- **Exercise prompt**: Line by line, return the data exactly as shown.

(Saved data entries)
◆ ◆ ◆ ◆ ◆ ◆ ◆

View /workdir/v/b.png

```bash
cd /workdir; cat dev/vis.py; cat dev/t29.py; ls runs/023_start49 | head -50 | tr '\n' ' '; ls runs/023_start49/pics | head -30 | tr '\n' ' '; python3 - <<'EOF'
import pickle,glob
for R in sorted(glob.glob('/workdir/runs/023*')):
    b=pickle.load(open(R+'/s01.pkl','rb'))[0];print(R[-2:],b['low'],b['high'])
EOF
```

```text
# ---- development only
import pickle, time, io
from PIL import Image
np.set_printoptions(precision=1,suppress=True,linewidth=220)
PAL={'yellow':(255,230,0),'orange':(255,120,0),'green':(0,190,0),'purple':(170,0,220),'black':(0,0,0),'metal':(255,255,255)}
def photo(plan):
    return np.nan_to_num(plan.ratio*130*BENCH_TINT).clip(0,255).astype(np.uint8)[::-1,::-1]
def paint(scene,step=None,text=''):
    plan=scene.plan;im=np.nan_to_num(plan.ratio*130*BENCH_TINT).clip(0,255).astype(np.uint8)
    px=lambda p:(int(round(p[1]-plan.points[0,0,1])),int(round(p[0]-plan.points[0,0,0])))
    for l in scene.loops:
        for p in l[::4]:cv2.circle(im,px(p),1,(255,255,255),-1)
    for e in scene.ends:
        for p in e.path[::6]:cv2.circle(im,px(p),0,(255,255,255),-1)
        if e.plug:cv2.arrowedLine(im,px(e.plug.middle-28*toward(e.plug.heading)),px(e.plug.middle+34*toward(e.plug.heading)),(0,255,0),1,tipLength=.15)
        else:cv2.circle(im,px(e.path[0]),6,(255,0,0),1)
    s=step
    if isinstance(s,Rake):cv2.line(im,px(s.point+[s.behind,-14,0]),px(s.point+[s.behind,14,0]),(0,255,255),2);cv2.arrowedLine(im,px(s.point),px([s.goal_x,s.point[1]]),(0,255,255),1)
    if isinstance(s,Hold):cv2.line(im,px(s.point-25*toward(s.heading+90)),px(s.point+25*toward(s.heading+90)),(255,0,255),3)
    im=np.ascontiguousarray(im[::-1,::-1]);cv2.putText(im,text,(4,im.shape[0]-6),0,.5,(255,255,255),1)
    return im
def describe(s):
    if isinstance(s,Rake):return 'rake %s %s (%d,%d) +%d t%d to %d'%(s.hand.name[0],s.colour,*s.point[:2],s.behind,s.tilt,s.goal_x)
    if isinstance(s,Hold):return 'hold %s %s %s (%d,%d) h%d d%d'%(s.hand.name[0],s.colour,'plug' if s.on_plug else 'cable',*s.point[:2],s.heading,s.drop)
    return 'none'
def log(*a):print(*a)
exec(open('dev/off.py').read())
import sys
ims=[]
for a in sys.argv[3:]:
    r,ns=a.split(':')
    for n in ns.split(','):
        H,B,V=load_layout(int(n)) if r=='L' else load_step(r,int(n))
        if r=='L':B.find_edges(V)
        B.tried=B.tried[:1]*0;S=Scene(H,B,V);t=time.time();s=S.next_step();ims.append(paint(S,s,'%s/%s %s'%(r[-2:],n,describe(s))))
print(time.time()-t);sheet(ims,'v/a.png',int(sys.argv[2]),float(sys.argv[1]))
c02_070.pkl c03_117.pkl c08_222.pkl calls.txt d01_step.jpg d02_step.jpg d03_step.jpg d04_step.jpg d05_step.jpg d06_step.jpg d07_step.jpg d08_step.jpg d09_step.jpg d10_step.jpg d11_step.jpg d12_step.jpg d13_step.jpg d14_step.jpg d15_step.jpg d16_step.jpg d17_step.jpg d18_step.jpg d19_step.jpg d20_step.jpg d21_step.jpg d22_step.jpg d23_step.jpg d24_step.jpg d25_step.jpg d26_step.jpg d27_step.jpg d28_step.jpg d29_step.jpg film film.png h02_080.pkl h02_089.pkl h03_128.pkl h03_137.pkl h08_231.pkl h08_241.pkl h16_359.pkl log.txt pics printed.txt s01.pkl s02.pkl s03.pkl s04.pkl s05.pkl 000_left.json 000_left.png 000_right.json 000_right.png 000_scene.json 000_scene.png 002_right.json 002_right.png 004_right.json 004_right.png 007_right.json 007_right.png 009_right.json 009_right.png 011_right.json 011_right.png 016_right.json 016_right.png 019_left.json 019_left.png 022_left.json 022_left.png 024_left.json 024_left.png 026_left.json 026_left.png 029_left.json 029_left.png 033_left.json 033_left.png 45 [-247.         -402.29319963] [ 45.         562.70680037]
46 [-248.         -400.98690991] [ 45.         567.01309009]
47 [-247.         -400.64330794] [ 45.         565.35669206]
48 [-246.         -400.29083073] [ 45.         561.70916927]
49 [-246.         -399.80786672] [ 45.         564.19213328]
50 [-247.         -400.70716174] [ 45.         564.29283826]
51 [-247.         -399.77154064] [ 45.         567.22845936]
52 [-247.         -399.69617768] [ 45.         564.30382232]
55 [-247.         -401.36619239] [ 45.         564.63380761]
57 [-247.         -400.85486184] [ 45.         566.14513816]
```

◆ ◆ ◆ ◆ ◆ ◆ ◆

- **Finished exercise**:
View /workdir/v/b.png

```bash
cd /workdir; cat dev/vis.py; cat dev/t29.py; ls runs/023_start49 | head -50 | tr '\n' ' '; ls runs/023_start49/pics | head -30 | tr '\n' ' '; python3 - <<'EOF'
import pickle,glob
for R in sorted(glob.glob('/workdir/runs/023*')):
    b=pickle.load(open(R+'/s01.pkl','rb'))[0];print(R[-2:],b['low'],b['high'])
EOF
```

```text
# ---- development only
import pickle, time, io
from PIL import Image
np.set_printoptions(precision=1,suppress=True,linewidth=220)
PAL={'yellow':(255,230,0),'orange':(255,120,0),'green':(0,190,0),'purple':(170,0,220),'black':(0,0,0),'metal':(255,255,255)}
def photo(plan):
    return np.nan_to_num(plan.ratio*130*BENCH_TINT).clip(0,255).astype(np.uint8)[::-1,::-1]
def paint(scene,step=None,text=''):
    plan=scene.plan;im=np.nan_to_num(plan.ratio*130*BENCH_TINT).clip(0,255).astype(np.uint8)
    px=lambda p:(int(round(p[1]-plan.points[0,0,1])),int(round(p[0]-plan.points[0,0,0])))
    for l in scene.loops:
        for p in l[::4]:cv2.circle(im,px(p),1,(255,255,255),-1)
    for e in scene.ends:
        for p in e.path[::6]:cv2.circle(im,px(p),0,(255,255,255),-1)
        if e.plug:cv2.arrowedLine(im,px(e.plug.middle-28*toward(e.plug.heading)),px(e.plug.middle+34*toward(e.plug.heading)),(0,255,0),1,tipLength=.15)
        else:cv2.circle(im,px(e.path[0]),6,(255,0,0),1)
    s=step
    if isinstance(s,Rake):cv2.line(im,px(s.point+[s.behind,-14,0]),px(s.point+[s.behind,14,0]),(0,255,255),2);cv2.arrowedLine(im,px(s.point),px([s.goal_x,s.point[1]]),(0,255,255),1)
    if isinstance(s,Hold):cv2.line(im,px(s.point-25*toward(s.heading+90)),px(s.point+25*toward(s.heading+90)),(255,0,255),3)
    im=np.ascontiguousarray(im[::-1,::-1]);cv2.putText(im,text,(4,im.shape[0]-6),0,.5,(255,255,255),1)
    return im
def describe(s):
    if isinstance(s,Rake):return 'rake %s %s (%d,%d) +%d t%d to %d'%(s.hand.name[0],s.colour,*s.point[:2],s.behind,s.tilt,s.goal_x)
    if isinstance(s,Hold):return 'hold %s %s %s (%d,%d) h%d d%d'%(s.hand.name[0],s.colour,'plug' if s.on_plug else 'cable',*s.point[:2],s.heading,s.drop)
    return 'none'
def log(*a):print(*a)
exec(open('dev/off.py').read())
import sys
ims=[]
for a in sys.argv[3:]:
    r,ns=a.split(':')
    for n in ns.split(','):
        H,B,V=load_layout(int(n)) if r=='L' else load_step(r,int(n))
        if r=='L':B.find_edges(V)
        B.tried=B.tried[:1]*0;S=Scene(H,B,V);t=time.time();s=S.next_step();ims.append(paint(S,s,'%s/%s %s'%(r[-2:],n,describe(s))))
print(time.time()-t);sheet(ims,'v/a.png',int(sys.argv[2]),float(sys.argv[1]))
c02_070.pkl c03_117.pkl c08_222.pkl calls.txt d01_step.jpg d02_step.jpg d03_step.jpg d04_step.jpg d05_step.jpg d06_step.jpg d07_step.jpg d08_step.jpg d09_step.jpg d10_step.jpg d11_step.jpg d12_step.jpg d13_step.jpg d14_step.jpg d15_step.jpg d16_step.jpg d17_step.jpg d18_step.jpg d19_step.jpg d20_step.jpg d21_step.jpg d22_step.jpg d23_step.jpg d24_step.jpg d25_step.jpg d26_step.jpg d27_step.jpg d28_step.jpg d29_step.jpg film film.png h02_080.pkl h02_089.pkl h03_128.pkl h03_137.pkl h08_231.pkl h08_241.pkl h16_359.pkl log.txt pics printed.txt s01.pkl s02.pkl s03.pkl s04.pkl s05.pkl 000_left.json 000_left.png 000_right.json 000_right.png 000_scene.json 000_scene.png 002_right.json 002_right.png 004_right.json 004_right.png 007_right.json 007_right.png 009_right.json 009_right.png 011_right.json 011_right.png 016_right.json 016_right.png 019_left.json 019_left.png 022_left.json 022_left.png 024_left.json 024_left.png 026_left.json 026_left.png 029_left.json 029_left.png 033_left.json 033_left.png 45 [-247.         -402.29319963] [ 45.         562.70680037]
46 [-248.         -400.98690991] [ 45.         567.01309009]
47 [-247.         -400.64330794] [ 45.         565.35669206]
48 [-246.         -400.29083073] [ 45.         561.70916927]
49 [-246.         -399.80786672] [ 45.         564.19213328]
50 [-247.         -400.70716174] [ 45.         564.29283826]
51 [-247.         -399.77154064] [ 45.         567.22845936]
52 [-247.         -399.69617768] [ 45.         564.30382232]
55 [-247.         -401.36619239] [ 45.         564.63380761]
57 [-247.         -400.85486184] [ 45.         566.14513816]
```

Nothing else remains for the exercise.